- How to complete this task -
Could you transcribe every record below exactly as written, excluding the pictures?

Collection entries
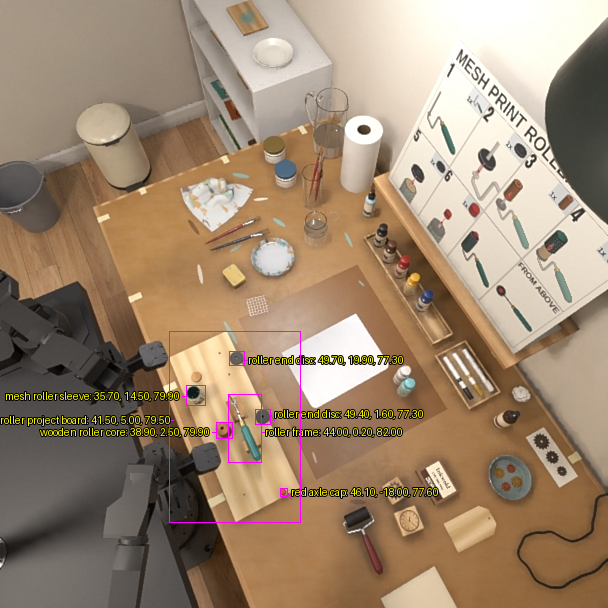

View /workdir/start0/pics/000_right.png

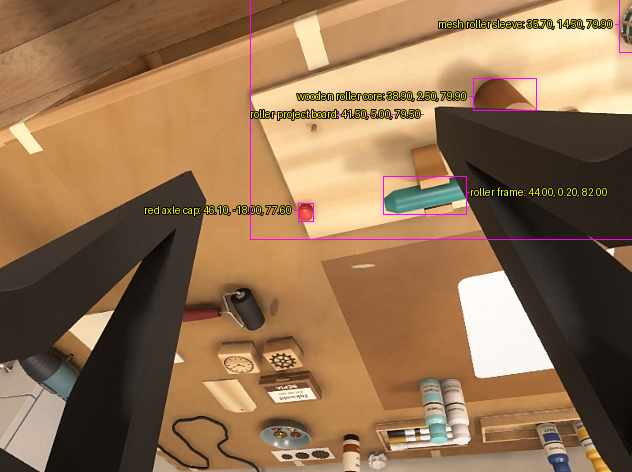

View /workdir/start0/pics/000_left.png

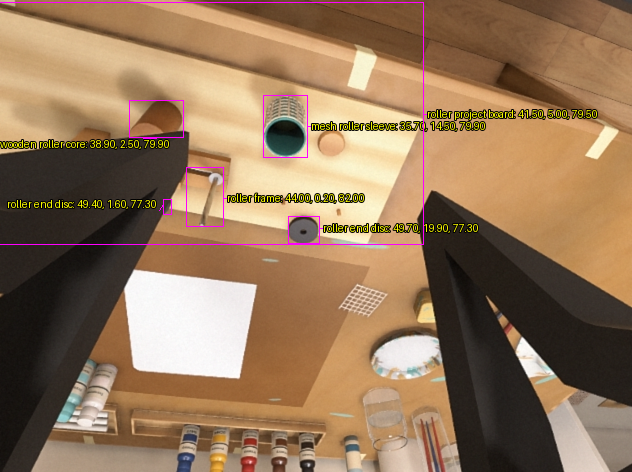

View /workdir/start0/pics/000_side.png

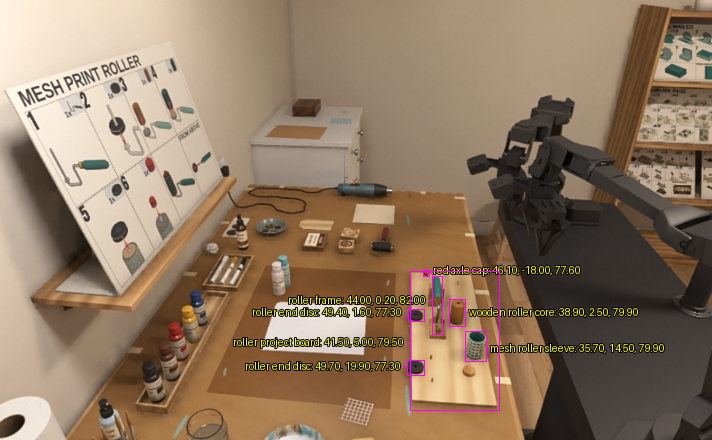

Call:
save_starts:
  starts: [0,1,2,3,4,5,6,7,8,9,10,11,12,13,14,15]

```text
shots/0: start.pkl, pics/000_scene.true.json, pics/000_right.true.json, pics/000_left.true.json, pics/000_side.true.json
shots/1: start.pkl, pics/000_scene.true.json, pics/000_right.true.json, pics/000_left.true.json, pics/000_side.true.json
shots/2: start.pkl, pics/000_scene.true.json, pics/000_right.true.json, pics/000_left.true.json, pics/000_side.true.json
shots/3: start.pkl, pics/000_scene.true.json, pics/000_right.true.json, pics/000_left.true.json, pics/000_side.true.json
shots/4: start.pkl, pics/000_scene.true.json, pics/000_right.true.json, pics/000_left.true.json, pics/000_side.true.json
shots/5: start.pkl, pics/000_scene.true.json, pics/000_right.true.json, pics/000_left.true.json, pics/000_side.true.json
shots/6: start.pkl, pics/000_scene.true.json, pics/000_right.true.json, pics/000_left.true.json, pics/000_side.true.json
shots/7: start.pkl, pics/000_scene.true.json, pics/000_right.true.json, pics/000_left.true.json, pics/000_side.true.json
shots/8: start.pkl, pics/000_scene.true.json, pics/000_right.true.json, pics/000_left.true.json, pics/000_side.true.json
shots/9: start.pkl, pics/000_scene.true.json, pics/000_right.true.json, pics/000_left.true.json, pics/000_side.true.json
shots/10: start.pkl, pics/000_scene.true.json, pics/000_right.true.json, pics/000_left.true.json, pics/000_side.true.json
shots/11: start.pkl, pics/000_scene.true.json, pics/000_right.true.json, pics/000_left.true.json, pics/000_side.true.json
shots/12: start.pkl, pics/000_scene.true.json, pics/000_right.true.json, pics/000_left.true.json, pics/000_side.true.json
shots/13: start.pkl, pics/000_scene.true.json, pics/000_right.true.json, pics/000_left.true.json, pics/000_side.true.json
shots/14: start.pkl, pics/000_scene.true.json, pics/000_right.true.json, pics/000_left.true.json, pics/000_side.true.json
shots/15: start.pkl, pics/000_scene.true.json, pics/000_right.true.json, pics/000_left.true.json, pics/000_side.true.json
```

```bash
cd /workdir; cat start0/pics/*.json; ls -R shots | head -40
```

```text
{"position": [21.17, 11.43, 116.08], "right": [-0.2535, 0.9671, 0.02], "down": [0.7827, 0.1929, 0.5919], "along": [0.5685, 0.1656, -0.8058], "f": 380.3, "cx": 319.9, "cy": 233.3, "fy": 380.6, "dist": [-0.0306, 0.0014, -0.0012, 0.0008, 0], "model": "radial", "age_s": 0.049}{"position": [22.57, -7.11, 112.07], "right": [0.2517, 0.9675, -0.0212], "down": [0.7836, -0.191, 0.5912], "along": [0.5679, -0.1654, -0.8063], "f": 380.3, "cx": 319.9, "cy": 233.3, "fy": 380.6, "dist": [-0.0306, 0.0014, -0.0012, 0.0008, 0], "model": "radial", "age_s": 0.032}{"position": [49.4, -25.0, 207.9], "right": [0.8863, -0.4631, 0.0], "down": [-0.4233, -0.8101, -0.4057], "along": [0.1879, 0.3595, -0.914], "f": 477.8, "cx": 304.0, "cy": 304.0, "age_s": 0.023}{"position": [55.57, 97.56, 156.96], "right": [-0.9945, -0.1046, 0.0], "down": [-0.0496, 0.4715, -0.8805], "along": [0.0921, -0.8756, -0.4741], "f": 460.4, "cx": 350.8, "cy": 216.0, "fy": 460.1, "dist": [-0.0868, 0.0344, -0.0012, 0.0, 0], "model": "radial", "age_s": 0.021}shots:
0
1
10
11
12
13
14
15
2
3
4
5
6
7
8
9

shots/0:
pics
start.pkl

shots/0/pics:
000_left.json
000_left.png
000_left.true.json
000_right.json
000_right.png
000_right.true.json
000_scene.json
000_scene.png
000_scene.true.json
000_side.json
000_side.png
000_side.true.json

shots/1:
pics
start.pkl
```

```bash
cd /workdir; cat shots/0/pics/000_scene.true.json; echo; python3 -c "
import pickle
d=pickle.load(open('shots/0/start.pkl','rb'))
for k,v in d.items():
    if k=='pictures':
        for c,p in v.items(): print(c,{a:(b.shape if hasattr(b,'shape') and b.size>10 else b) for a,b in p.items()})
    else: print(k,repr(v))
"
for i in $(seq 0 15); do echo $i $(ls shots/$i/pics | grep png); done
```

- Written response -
View /workdir/start0/pics/000_right.png


View /workdir/start0/pics/000_left.png


View /workdir/start0/pics/000_side.png


Call:
save_starts:
  starts: [0,1,2,3,4,5,6,7,8,9,10,11,12,13,14,15]

```text
shots/0: start.pkl, pics/000_scene.true.json, pics/000_right.true.json, pics/000_left.true.json, pics/000_side.true.json
shots/1: start.pkl, pics/000_scene.true.json, pics/000_right.true.json, pics/000_left.true.json, pics/000_side.true.json
shots/2: start.pkl, pics/000_scene.true.json, pics/000_right.true.json, pics/000_left.true.json, pics/000_side.true.json
shots/3: start.pkl, pics/000_scene.true.json, pics/000_right.true.json, pics/000_left.true.json, pics/000_side.true.json
shots/4: start.pkl, pics/000_scene.true.json, pics/000_right.true.json, pics/000_left.true.json, pics/000_side.true.json
shots/5: start.pkl, pics/000_scene.true.json, pics/000_right.true.json, pics/000_left.true.json, pics/000_side.true.json
shots/6: start.pkl, pics/000_scene.true.json, pics/000_right.true.json, pics/000_left.true.json, pics/000_side.true.json
shots/7: start.pkl, pics/000_scene.true.json, pics/000_right.true.json, pics/000_left.true.json, pics/000_side.true.json
shots/8: start.pkl, pics/000_scene.true.json, pics/000_right.true.json, pics/000_left.true.json, pics/000_side.true.json
shots/9: start.pkl, pics/000_scene.true.json, pics/000_right.true.json, pics/000_left.true.json, pics/000_side.true.json
shots/10: start.pkl, pics/000_scene.true.json, pics/000_right.true.json, pics/000_left.true.json, pics/000_side.true.json
shots/11: start.pkl, pics/000_scene.true.json, pics/000_right.true.json, pics/000_left.true.json, pics/000_side.true.json
shots/12: start.pkl, pics/000_scene.true.json, pics/000_right.true.json, pics/000_left.true.json, pics/000_side.true.json
shots/13: start.pkl, pics/000_scene.true.json, pics/000_right.true.json, pics/000_left.true.json, pics/000_side.true.json
shots/14: start.pkl, pics/000_scene.true.json, pics/000_right.true.json, pics/000_left.true.json, pics/000_side.true.json
shots/15: start.pkl, pics/000_scene.true.json, pics/000_right.true.json, pics/000_left.true.json, pics/000_side.true.json
```

```bash
cd /workdir; cat start0/pics/*.json; ls -R shots | head -40
```

```text
{"position": [21.17, 11.43, 116.08], "right": [-0.2535, 0.9671, 0.02], "down": [0.7827, 0.1929, 0.5919], "along": [0.5685, 0.1656, -0.8058], "f": 380.3, "cx": 319.9, "cy": 233.3, "fy": 380.6, "dist": [-0.0306, 0.0014, -0.0012, 0.0008, 0], "model": "radial", "age_s": 0.049}{"position": [22.57, -7.11, 112.07], "right": [0.2517, 0.9675, -0.0212], "down": [0.7836, -0.191, 0.5912], "along": [0.5679, -0.1654, -0.8063], "f": 380.3, "cx": 319.9, "cy": 233.3, "fy": 380.6, "dist": [-0.0306, 0.0014, -0.0012, 0.0008, 0], "model": "radial", "age_s": 0.032}{"position": [49.4, -25.0, 207.9], "right": [0.8863, -0.4631, 0.0], "down": [-0.4233, -0.8101, -0.4057], "along": [0.1879, 0.3595, -0.914], "f": 477.8, "cx": 304.0, "cy": 304.0, "age_s": 0.023}{"position": [55.57, 97.56, 156.96], "right": [-0.9945, -0.1046, 0.0], "down": [-0.0496, 0.4715, -0.8805], "along": [0.0921, -0.8756, -0.4741], "f": 460.4, "cx": 350.8, "cy": 216.0, "fy": 460.1, "dist": [-0.0868, 0.0344, -0.0012, 0.0, 0], "model": "radial", "age_s": 0.021}shots:
0
1
10
11
12
13
14
15
2
3
4
5
6
7
8
9

shots/0:
pics
start.pkl

shots/0/pics:
000_left.json
000_left.png
000_left.true.json
000_right.json
000_right.png
000_right.true.json
000_scene.json
000_scene.png
000_scene.true.json
000_side.json
000_side.png
000_side.true.json

shots/1:
pics
start.pkl
```

```bash
cd /workdir; cat shots/0/pics/000_scene.true.json; echo; python3 -c "
import pickle
d=pickle.load(open('shots/0/start.pkl','rb'))
for k,v in d.items():
    if k=='pictures':
        for c,p in v.items(): print(c,{a:(b.shape if hasattr(b,'shape') and b.size>10 else b) for a,b in p.items()})
    else: print(k,repr(v))
"
for i in $(seq 0 15); do echo $i $(ls shots/$i/pics | grep png); done
```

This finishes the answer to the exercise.